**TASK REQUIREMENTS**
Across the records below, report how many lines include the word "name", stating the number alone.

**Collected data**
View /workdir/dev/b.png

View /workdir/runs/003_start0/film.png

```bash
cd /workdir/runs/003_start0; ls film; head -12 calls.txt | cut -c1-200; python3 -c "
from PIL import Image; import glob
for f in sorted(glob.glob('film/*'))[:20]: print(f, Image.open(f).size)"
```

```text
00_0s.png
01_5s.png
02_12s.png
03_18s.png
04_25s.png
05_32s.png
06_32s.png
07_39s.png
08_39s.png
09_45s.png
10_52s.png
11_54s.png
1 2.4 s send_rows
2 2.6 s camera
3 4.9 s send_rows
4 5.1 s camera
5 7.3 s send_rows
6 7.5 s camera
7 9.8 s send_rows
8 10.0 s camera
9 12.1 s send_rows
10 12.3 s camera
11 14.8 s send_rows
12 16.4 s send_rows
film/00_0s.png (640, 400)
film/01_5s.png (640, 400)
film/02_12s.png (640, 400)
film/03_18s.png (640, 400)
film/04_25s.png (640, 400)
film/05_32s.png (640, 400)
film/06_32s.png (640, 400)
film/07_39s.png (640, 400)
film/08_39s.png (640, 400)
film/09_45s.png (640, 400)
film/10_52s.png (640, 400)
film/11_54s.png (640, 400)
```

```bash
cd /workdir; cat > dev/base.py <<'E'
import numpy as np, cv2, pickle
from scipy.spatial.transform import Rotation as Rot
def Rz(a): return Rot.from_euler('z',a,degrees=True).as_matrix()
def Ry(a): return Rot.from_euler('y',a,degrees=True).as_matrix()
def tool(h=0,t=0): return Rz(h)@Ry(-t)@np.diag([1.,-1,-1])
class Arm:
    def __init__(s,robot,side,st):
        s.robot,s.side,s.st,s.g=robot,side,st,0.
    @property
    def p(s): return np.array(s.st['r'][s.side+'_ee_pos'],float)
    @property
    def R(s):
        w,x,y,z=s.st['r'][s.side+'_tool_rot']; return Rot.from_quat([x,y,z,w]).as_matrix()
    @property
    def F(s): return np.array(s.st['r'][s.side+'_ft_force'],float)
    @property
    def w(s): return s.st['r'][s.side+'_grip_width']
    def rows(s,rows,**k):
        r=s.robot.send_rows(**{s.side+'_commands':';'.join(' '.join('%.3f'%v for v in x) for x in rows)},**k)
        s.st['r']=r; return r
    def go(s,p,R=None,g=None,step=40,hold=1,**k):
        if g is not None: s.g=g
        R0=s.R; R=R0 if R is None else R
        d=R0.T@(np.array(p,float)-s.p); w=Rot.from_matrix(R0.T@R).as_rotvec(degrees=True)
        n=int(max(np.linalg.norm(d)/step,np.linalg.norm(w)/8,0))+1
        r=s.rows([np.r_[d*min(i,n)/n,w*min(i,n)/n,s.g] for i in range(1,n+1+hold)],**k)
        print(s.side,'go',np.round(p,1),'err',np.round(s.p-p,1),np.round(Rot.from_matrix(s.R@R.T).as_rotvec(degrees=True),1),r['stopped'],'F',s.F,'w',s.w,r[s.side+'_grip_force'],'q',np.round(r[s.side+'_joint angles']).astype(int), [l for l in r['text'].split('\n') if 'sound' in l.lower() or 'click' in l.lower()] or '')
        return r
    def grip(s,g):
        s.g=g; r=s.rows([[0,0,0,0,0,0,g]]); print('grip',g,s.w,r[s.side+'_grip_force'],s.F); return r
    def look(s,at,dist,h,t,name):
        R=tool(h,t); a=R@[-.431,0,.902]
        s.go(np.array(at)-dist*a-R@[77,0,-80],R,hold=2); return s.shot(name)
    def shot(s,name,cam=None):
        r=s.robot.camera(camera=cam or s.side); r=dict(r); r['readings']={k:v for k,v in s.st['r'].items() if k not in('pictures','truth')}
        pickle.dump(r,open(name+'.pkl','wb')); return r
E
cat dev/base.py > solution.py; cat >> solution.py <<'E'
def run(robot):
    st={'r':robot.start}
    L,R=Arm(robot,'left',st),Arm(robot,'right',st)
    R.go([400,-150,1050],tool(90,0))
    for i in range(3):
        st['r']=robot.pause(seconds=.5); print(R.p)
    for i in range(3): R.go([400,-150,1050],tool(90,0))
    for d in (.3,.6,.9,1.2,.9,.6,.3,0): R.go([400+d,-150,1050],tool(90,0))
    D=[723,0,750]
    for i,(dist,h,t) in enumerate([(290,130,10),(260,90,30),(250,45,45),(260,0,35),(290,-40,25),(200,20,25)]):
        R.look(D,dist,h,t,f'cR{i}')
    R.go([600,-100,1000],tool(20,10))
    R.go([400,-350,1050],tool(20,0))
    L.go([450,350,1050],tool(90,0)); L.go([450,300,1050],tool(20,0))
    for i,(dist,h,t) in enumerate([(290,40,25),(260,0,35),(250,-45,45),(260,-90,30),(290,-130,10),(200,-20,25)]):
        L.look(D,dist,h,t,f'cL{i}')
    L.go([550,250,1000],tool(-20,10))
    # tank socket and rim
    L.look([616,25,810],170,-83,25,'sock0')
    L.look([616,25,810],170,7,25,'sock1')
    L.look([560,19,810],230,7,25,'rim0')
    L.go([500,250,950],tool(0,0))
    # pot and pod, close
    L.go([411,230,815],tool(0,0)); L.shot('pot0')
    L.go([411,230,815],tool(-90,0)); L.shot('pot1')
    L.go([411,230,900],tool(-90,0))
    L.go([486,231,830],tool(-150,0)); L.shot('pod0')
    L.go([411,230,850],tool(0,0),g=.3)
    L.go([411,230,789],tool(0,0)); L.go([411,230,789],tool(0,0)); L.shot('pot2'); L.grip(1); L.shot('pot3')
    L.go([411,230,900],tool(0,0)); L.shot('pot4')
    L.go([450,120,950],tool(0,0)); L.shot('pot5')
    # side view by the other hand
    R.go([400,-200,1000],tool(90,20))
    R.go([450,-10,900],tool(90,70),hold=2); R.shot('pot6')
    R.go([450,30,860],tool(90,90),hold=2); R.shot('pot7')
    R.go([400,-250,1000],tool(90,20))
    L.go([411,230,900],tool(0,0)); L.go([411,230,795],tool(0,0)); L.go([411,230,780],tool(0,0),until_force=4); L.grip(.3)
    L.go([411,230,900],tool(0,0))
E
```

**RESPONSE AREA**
4